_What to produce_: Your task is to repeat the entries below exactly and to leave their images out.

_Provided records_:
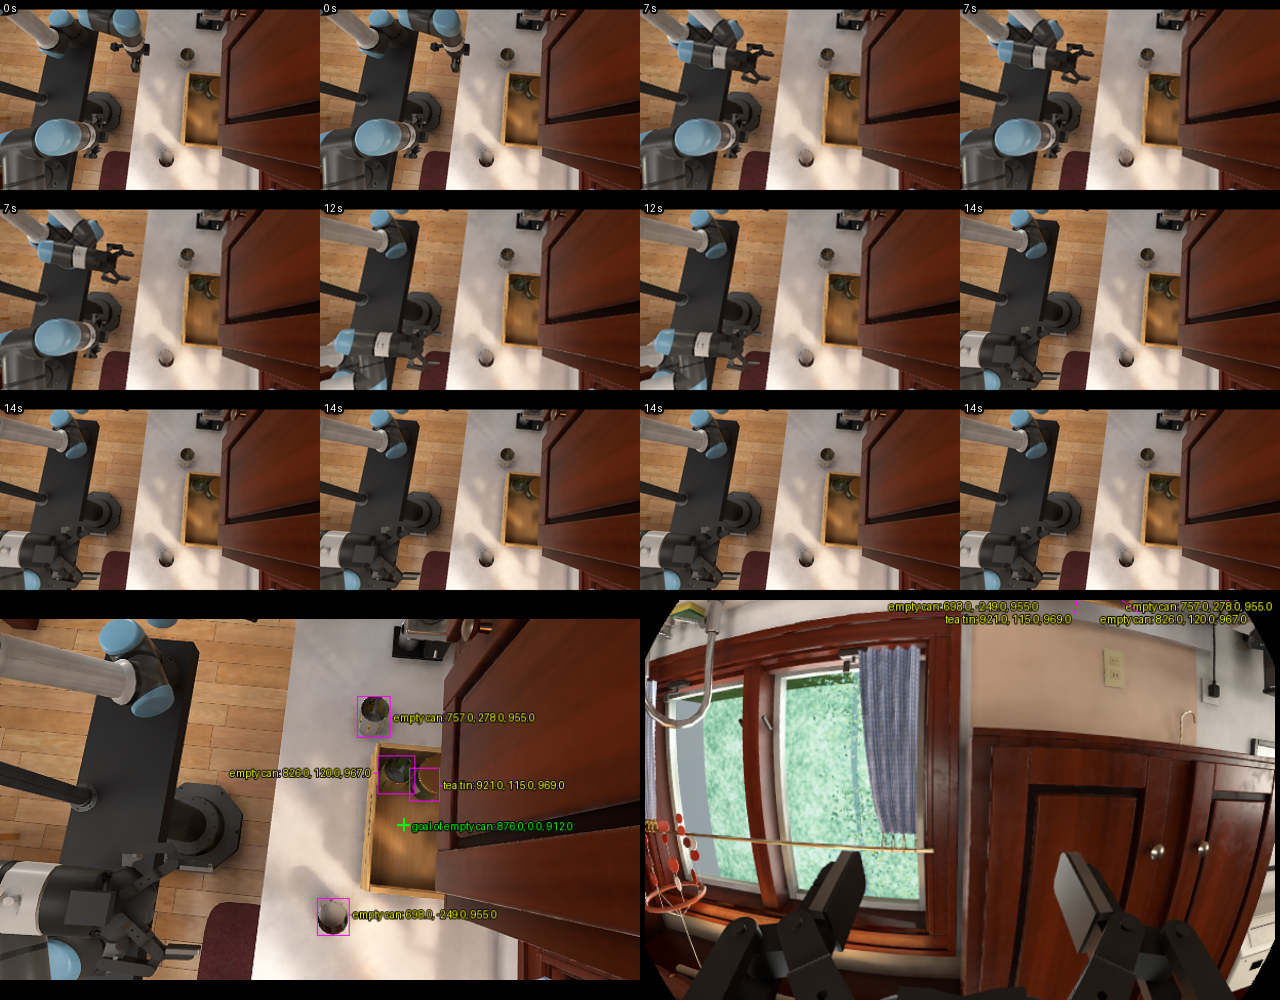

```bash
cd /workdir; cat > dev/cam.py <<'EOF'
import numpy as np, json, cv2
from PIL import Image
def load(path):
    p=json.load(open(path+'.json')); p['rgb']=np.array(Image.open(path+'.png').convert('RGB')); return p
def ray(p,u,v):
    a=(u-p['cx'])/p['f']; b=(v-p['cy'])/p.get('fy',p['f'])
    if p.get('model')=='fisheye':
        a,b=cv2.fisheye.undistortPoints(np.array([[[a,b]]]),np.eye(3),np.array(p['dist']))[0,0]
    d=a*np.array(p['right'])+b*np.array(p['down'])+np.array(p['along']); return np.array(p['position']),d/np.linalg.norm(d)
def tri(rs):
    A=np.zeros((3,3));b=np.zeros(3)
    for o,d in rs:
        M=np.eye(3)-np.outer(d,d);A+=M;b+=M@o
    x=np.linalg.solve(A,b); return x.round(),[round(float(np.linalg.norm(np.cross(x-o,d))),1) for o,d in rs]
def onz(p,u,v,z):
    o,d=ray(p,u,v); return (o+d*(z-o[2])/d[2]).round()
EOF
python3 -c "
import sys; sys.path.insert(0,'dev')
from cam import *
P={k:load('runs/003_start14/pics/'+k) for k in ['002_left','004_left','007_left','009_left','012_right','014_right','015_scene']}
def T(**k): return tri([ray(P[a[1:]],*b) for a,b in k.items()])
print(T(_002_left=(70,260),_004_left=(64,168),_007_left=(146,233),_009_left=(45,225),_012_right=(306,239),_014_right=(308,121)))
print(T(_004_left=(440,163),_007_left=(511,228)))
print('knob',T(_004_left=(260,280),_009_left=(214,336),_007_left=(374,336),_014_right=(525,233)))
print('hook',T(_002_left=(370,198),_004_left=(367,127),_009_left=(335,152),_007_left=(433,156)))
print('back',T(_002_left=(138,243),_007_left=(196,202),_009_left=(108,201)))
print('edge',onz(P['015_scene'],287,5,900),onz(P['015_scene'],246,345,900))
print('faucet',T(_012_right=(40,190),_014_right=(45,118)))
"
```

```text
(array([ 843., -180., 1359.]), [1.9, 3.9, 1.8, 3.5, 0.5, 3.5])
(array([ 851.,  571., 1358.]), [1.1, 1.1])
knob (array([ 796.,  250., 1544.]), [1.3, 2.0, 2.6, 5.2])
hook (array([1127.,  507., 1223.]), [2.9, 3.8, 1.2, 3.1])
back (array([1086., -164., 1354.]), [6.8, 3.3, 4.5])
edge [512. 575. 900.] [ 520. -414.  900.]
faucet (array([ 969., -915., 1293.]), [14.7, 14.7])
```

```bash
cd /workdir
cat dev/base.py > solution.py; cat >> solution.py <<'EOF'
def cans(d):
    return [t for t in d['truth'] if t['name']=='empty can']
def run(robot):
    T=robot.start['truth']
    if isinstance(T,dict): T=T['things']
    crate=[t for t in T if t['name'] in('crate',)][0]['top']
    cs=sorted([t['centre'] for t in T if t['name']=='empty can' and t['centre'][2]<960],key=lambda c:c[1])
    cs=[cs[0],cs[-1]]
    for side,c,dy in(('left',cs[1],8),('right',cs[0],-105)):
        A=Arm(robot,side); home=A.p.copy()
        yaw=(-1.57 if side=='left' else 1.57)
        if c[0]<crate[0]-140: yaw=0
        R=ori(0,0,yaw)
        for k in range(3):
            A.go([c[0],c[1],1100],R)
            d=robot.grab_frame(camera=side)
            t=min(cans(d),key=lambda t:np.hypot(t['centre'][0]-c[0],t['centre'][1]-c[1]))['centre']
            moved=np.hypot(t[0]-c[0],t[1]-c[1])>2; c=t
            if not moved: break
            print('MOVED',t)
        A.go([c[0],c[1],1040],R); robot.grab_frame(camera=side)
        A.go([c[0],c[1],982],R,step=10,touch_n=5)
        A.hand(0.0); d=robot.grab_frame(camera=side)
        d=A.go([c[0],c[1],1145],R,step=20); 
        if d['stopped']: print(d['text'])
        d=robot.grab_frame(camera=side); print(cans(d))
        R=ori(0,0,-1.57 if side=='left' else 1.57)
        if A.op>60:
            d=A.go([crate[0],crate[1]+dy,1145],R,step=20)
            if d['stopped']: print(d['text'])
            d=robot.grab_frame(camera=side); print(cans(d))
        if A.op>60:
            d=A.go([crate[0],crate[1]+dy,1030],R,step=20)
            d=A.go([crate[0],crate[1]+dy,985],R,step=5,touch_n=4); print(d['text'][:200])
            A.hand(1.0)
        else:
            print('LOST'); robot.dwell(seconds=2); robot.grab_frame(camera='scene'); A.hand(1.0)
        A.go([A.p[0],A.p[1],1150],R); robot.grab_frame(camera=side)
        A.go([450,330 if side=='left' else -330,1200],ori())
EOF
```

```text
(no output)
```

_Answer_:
```bash
cd /workdir; cat > dev/cam.py <<'EOF'
import numpy as np, json, cv2
from PIL import Image
def load(path):
    p=json.load(open(path+'.json')); p['rgb']=np.array(Image.open(path+'.png').convert('RGB')); return p
def ray(p,u,v):
    a=(u-p['cx'])/p['f']; b=(v-p['cy'])/p.get('fy',p['f'])
    if p.get('model')=='fisheye':
        a,b=cv2.fisheye.undistortPoints(np.array([[[a,b]]]),np.eye(3),np.array(p['dist']))[0,0]
    d=a*np.array(p['right'])+b*np.array(p['down'])+np.array(p['along']); return np.array(p['position']),d/np.linalg.norm(d)
def tri(rs):
    A=np.zeros((3,3));b=np.zeros(3)
    for o,d in rs:
        M=np.eye(3)-np.outer(d,d);A+=M;b+=M@o
    x=np.linalg.solve(A,b); return x.round(),[round(float(np.linalg.norm(np.cross(x-o,d))),1) for o,d in rs]
def onz(p,u,v,z):
    o,d=ray(p,u,v); return (o+d*(z-o[2])/d[2]).round()
EOF
python3 -c "
import sys; sys.path.insert(0,'dev')
from cam import *
P={k:load('runs/003_start14/pics/'+k) for k in ['002_left','004_left','007_left','009_left','012_right','014_right','015_scene']}
def T(**k): return tri([ray(P[a[1:]],*b) for a,b in k.items()])
print(T(_002_left=(70,260),_004_left=(64,168),_007_left=(146,233),_009_left=(45,225),_012_right=(306,239),_014_right=(308,121)))
print(T(_004_left=(440,163),_007_left=(511,228)))
print('knob',T(_004_left=(260,280),_009_left=(214,336),_007_left=(374,336),_014_right=(525,233)))
print('hook',T(_002_left=(370,198),_004_left=(367,127),_009_left=(335,152),_007_left=(433,156)))
print('back',T(_002_left=(138,243),_007_left=(196,202),_009_left=(108,201)))
print('edge',onz(P['015_scene'],287,5,900),onz(P['015_scene'],246,345,900))
print('faucet',T(_012_right=(40,190),_014_right=(45,118)))
"
```

```text
(array([ 843., -180., 1359.]), [1.9, 3.9, 1.8, 3.5, 0.5, 3.5])
(array([ 851.,  571., 1358.]), [1.1, 1.1])
knob (array([ 796.,  250., 1544.]), [1.3, 2.0, 2.6, 5.2])
hook (array([1127.,  507., 1223.]), [2.9, 3.8, 1.2, 3.1])
back (array([1086., -164., 1354.]), [6.8, 3.3, 4.5])
edge [512. 575. 900.] [ 520. -414.  900.]
faucet (array([ 969., -915., 1293.]), [14.7, 14.7])
```

```bash
cd /workdir
cat dev/base.py > solution.py; cat >> solution.py <<'EOF'
def cans(d):
    return [t for t in d['truth'] if t['name']=='empty can']
def run(robot):
    T=robot.start['truth']
    if isinstance(T,dict): T=T['things']
    crate=[t for t in T if t['name'] in('crate',)][0]['top']
    cs=sorted([t['centre'] for t in T if t['name']=='empty can' and t['centre'][2]<960],key=lambda c:c[1])
    cs=[cs[0],cs[-1]]
    for side,c,dy in(('left',cs[1],8),('right',cs[0],-105)):
        A=Arm(robot,side); home=A.p.copy()
        yaw=(-1.57 if side=='left' else 1.57)
        if c[0]<crate[0]-140: yaw=0
        R=ori(0,0,yaw)
        for k in range(3):
            A.go([c[0],c[1],1100],R)
            d=robot.grab_frame(camera=side)
            t=min(cans(d),key=lambda t:np.hypot(t['centre'][0]-c[0],t['centre'][1]-c[1]))['centre']
            moved=np.hypot(t[0]-c[0],t[1]-c[1])>2; c=t
            if not moved: break
            print('MOVED',t)
        A.go([c[0],c[1],1040],R); robot.grab_frame(camera=side)
        A.go([c[0],c[1],982],R,step=10,touch_n=5)
        A.hand(0.0); d=robot.grab_frame(camera=side)
        d=A.go([c[0],c[1],1145],R,step=20); 
        if d['stopped']: print(d['text'])
        d=robot.grab_frame(camera=side); print(cans(d))
        R=ori(0,0,-1.57 if side=='left' else 1.57)
        if A.op>60:
            d=A.go([crate[0],crate[1]+dy,1145],R,step=20)
            if d['stopped']: print(d['text'])
            d=robot.grab_frame(camera=side); print(cans(d))
        if A.op>60:
            d=A.go([crate[0],crate[1]+dy,1030],R,step=20)
            d=A.go([crate[0],crate[1]+dy,985],R,step=5,touch_n=4); print(d['text'][:200])
            A.hand(1.0)
        else:
            print('LOST'); robot.dwell(seconds=2); robot.grab_frame(camera='scene'); A.hand(1.0)
        A.go([A.p[0],A.p[1],1150],R); robot.grab_frame(camera=side)
        A.go([450,330 if side=='left' else -330,1200],ori())
EOF
```

```text
(no output)
```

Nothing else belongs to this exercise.